193. EXTRAORDINÁRIO (2017)

Aposto que todo mundo que viu o trailer de 'Extraordinário' já se emocionou ali naqueles 2 minutos da prévia. Se você faz parte do time que se emocionou no trailer, se prepare pois o filme vai te deixar emocionalmente destruído. Não entenda isso da forma errada. Quando digo 'destruído', falo no sentido de que você irá chorar e se emocionar do início ao fim. Seria fácil demais um filme como 'Extraordinário' cair na breguice e no clichê. É fácil demais você se emocionar com histórias de superação, principalmente quando existe uma deficiência - principalmente estética.

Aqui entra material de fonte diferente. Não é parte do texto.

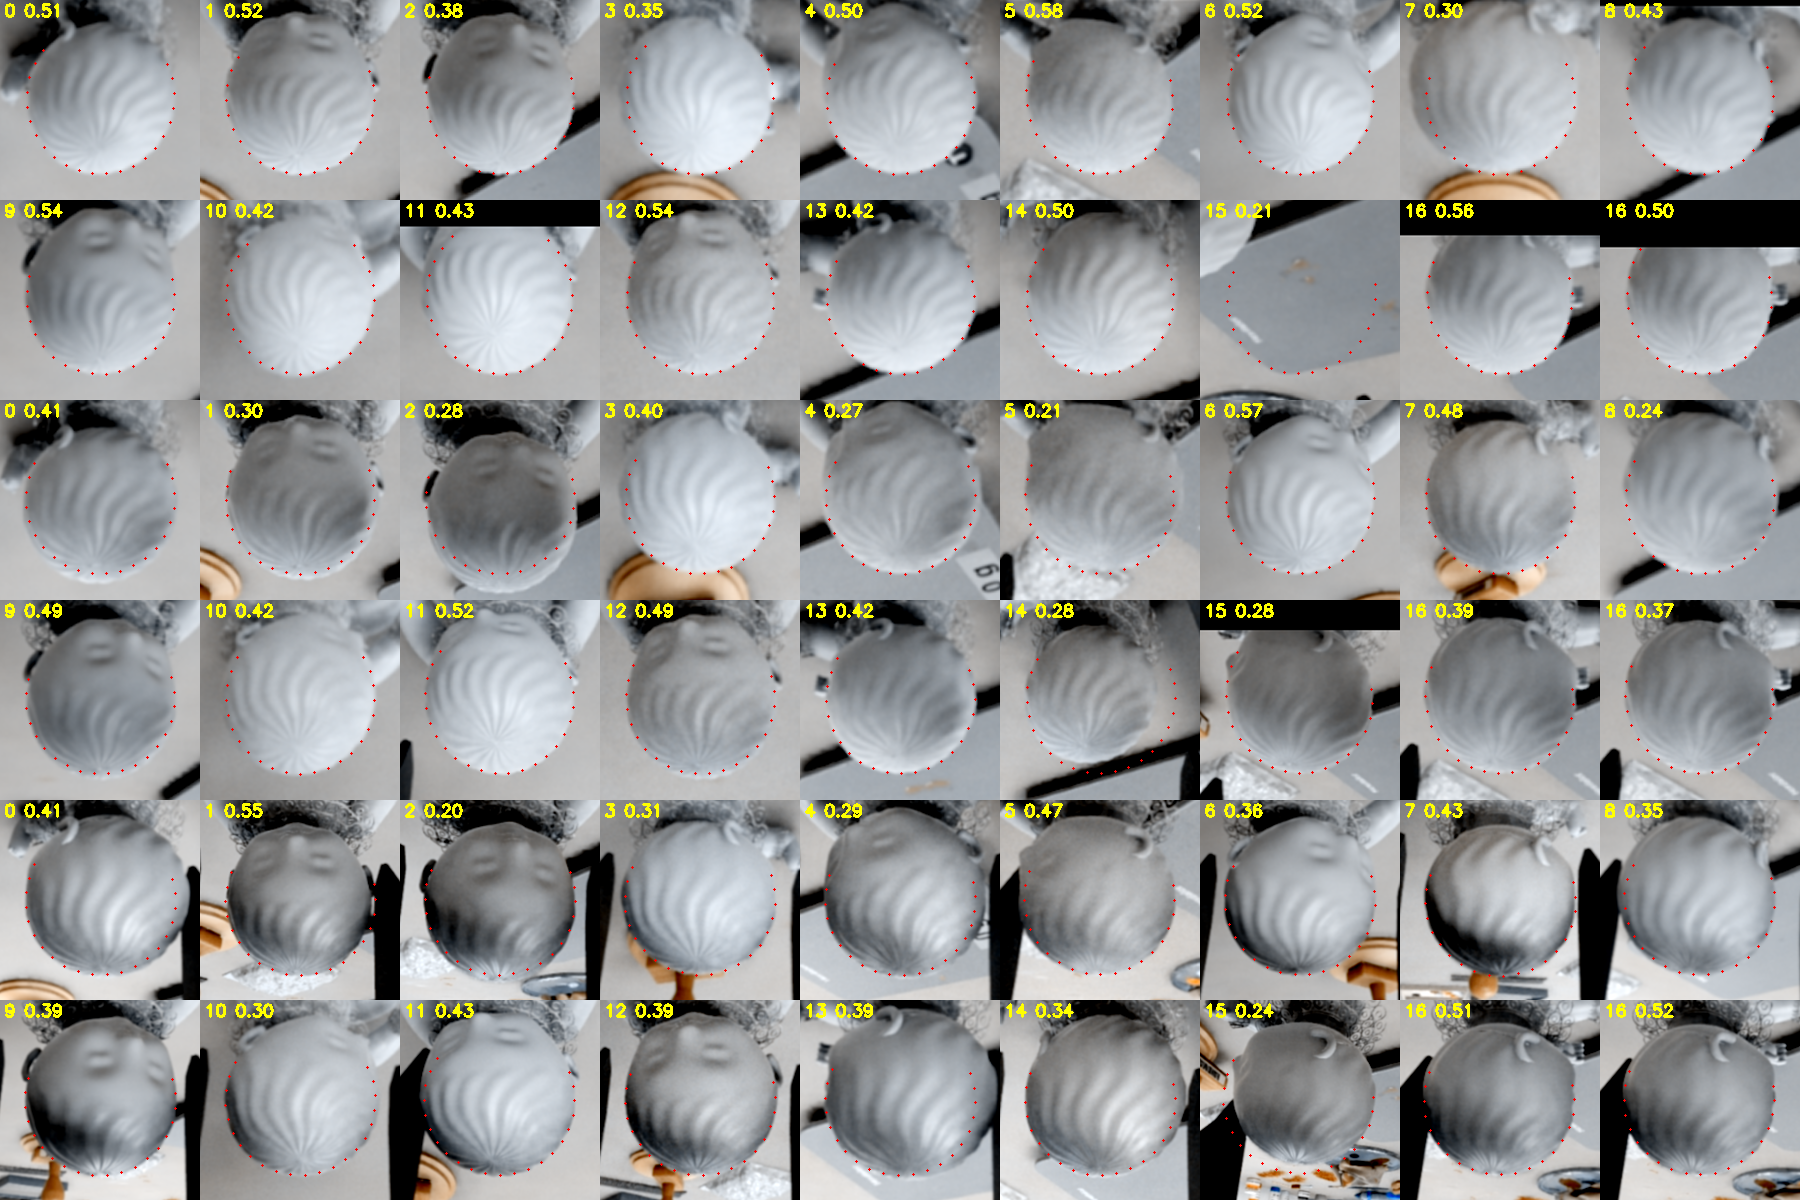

Milagrosamente, o filme não cai nesses problemas e consegue emocionar por diversos outros motivos. A deformação facial de Auggie é sim um dos principais pontos que o roteiro aborda, mas além disso temos também outros personagens passando por diversos outros problemas. O filme é dividido em capítulos e, mesmo que Auggie seja o foco principal, todos os outros personagens são muito bem explorados e desenvolvidos. Além disso, a escalação do elenco está absurdamente incrível, com atuações extremamente fortes e honestas e com uma química contagiante. Owen Wilson e Julia Roberts realmente parecem e possuem a química que um casal bem estabelecido tem, assim como Jacob Tremblay e Noah Jupe realmente parecem melhores amigos. 'Extraordinário' te faz sair do cinema bastante pensativo, fazendo você raciocinar sobre as várias mensagens que o filme passa para o espectador. Talvez a mais forte e óbvia seja a de que todos nós temos nosso problemas e nossas batalhas, seja uma deformidade facial, seja a falta de amigos ou até mesmo o luto. O diretor Stephen Chbosky conseguiu criar uma obra envolvente, carismática e, acima de tudo, emocionante. Já vi o filme 2 vezes, me emocionei nas 2 vezes, e pretendo revê-lo outras diversas vezes. (Wonder. Dirigido por Stephen Chbosky. Com Jacob Tremblay, Julia Roberts e Owen Wilson. Drama. 113 min.)